Siguieron otros y un trago que me ofrecieron con este comentario:
-¡Ándele, mi amigo, beba nomás hasta caerse, lo demás es vicio!
A lo que contesté:
-Lo que me tumba es la sed. ¿Tiene agua que me dé? -¡Válgame María
Santísima! -me contestó riendo-o Si el agua destruye puentes y acaba caminos, ¿qué
no hará en los intestinos? Pero diciendo y haciendo, solícito me presentó un
jarro en el cual se conservaba deliciosamente fresca y bebí hasta satisfacer la
sed.
-¡Bueno! -dijo Pijanio, como le decía su gente-, atole que no se menea,
se quema. Vamos a ver lo que nos trujeron.
Muy satisfechos abrimos el Niño y yo nuestras maletas, mostrando con
orgullo los numerosos envoltorios de balas que contenían. Se acercó Epifanio y
rodilla en tierra fue desenvolviendo los pequeños paquetitos y colocando a un
lado los cartuchos. A pesar de que entonces nada sabía acerca de armas y municiones,
comprendí, al ver el cambio gradual de expresión de Epifanio y la diversidad de
calibres y tamaños de las balas, que aquel parque, obtenido en pública colecta,
distaba mucho de ser el que esperaban Braulio y su gente.
-¡Desde lejos, lo parecen; de cerca, ni duda cabe! -dijo uno de los
rancheros que presenciaba la escena.
-¡Ni hablar, canijo! -replicó Epifanio-. No hay mal colchón pa un buen
sueño, ni gordas duras p'al hambre.
Afortunadamente para ellos, el parque que con el cargamento de piñas
habían mandado sí era del que se necesitaba para los 116 rifles arrebatados a
los callistas, por lo que muy satisfecho Epifanio dijo:
-¿Ven? ¡Cuando la de malas llega, la de buenas no dilata! Vamos a
celebrarlo, que quiero que se lleven un buen recuerdo. Ya con este parque nos
encargaremos nosotros de arrebatarles el resto a los pelones.

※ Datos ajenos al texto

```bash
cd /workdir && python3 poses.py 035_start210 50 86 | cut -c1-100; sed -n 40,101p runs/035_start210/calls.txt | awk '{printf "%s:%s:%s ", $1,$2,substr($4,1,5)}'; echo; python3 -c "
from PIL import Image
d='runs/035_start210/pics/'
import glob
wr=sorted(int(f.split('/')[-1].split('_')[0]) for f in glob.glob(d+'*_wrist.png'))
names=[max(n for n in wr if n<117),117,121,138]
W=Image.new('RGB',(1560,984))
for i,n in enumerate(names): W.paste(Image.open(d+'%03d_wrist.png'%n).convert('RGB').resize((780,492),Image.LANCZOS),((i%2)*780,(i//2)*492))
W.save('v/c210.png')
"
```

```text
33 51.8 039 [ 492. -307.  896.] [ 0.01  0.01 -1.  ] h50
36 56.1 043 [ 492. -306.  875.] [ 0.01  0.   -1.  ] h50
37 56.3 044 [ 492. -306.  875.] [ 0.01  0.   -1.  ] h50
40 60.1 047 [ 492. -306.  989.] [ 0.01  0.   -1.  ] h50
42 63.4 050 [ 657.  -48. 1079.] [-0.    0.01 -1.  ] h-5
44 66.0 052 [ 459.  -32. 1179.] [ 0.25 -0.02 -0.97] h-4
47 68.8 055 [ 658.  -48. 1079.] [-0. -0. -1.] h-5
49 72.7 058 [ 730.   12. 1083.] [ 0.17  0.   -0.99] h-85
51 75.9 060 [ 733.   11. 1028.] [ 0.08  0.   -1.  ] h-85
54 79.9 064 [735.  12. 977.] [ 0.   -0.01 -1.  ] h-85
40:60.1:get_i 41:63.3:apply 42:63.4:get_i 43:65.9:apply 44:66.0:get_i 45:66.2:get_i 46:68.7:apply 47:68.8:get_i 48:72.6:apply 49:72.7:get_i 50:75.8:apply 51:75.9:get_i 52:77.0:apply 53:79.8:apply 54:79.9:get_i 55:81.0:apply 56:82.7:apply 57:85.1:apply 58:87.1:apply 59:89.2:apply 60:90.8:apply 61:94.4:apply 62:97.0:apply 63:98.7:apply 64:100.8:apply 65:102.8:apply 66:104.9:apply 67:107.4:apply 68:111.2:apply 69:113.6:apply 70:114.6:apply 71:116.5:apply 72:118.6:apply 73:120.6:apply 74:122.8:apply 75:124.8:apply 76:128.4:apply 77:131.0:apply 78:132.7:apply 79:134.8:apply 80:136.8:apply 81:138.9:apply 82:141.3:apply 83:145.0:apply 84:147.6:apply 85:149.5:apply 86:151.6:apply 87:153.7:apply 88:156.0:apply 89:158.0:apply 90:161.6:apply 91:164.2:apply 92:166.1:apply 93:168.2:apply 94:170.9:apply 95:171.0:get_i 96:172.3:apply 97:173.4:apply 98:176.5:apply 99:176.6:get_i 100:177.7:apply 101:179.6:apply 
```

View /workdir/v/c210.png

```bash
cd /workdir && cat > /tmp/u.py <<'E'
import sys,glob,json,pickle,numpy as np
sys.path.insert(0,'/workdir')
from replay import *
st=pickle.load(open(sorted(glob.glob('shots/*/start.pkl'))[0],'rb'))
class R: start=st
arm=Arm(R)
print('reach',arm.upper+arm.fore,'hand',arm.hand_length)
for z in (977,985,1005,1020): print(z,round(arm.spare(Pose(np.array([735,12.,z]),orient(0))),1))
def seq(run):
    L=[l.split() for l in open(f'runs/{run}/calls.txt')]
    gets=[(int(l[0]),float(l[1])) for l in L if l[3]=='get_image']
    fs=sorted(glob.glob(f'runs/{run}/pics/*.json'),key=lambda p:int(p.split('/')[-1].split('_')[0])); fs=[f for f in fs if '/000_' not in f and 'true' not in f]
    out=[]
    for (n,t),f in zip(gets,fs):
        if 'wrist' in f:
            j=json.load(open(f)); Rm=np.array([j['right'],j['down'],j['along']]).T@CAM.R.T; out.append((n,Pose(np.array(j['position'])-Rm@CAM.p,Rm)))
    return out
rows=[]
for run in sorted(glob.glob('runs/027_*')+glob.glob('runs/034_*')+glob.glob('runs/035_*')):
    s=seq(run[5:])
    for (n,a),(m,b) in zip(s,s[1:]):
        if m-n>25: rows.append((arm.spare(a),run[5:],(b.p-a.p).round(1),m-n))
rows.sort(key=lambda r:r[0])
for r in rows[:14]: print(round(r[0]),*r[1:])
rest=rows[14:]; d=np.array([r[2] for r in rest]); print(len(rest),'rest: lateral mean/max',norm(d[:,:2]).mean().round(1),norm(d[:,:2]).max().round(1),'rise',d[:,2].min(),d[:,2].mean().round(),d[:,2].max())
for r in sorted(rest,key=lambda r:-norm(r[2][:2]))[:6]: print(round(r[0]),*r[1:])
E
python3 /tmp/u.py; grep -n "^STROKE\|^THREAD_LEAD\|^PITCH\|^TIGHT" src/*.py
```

Tranquilos, con la seguridad de que nuestros padres habrían recibido
los mensajes que de Querétaro les pusimos comunicándoles nuestro feliz arribo,
acampamos con los cristeros aquella noche espléndida de invierno, bajo un cielo
tachonado de brillantes estrellas. De madrugada nos despertaron los que nos
habían de acompañar de regreso, y nos despedimos de Epifanio y su gente. Al
llegar al pueblo fuimos a donde estaba el coche que nos llevó; el chofer que lo
guiaba dijo al vemos:
-¡Bendito sea Dios que les permitió regresar! Ya temía hubieran tenido
algún desagradable encuentro.
-Muy por el contrario -le contesté-, el viaje y nuestra estancia en el
campamento cristero no pudieron haber sido más agradables y tranquilos.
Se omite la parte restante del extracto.